Mid-life, Alfred started a typing service for term papers as he could type a hundred words a minute without error, both blindfolded and intoxicated. When students - freshmen and doctorate candidates alike - brought him papers to type he would tell them, “I hope you don’t mind, but it would be easier and quicker for me to just rewrite your paper from scratch than deal with the thematic and grammatical errors contained therein. And, of course, I guarantee an A.” One of the youngest Denverites ever to be admitted to MENSA, Alfred earned a dozen PhD’s anonymously via his underground “typing.” He told me that he once got seven “A’s” all in the same graduate class, ghost writing for seven of the eight students enrolled. He had to have a different writer’s voice for each all while writing about the same theme. He also wrote out a check to me for one million dollars because he simply loved my family; even more precious, he gave me a first take Walt Disney drawing of Goofy, that one of Alfred’s wealthy lovers had given him.

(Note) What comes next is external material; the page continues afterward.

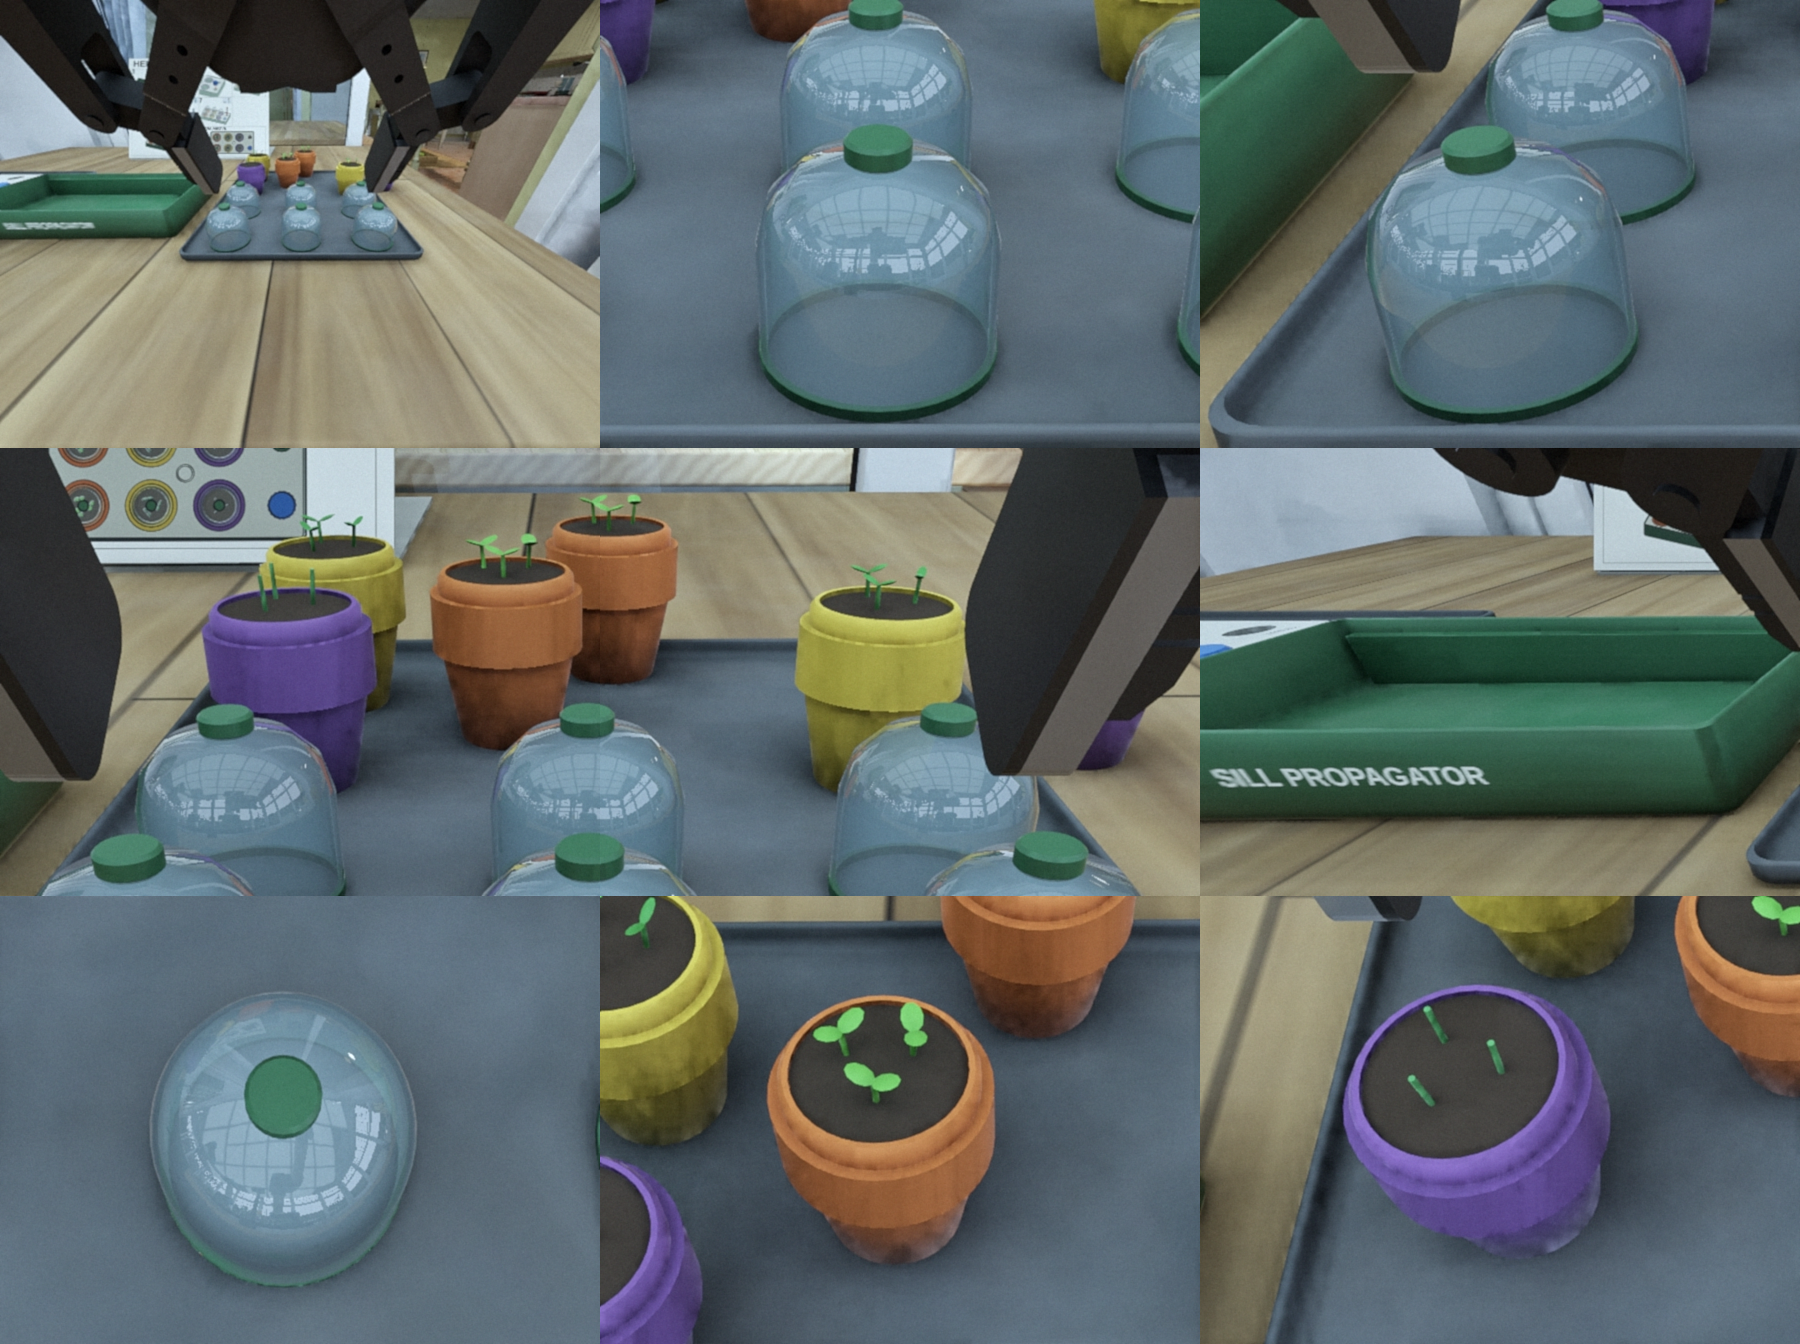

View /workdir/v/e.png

In a review of Black for the Colorado Historical Society, I wrote:
           


BLACK is the quintessential Alfred, possessing as only an eager and tireless speed-reader can, the librarian mind of a ancient lizard whose jewel eyes have knowledge of centuries, civilizations, and art movements unfolding.  He writes the dialogue of warriors and composers and sheathes the sword of love. Maybe one day, the Bonnie Bray Library will change its name or name a nook to include a reference to Alfred, as no one used the books in that branch library as did Alfred.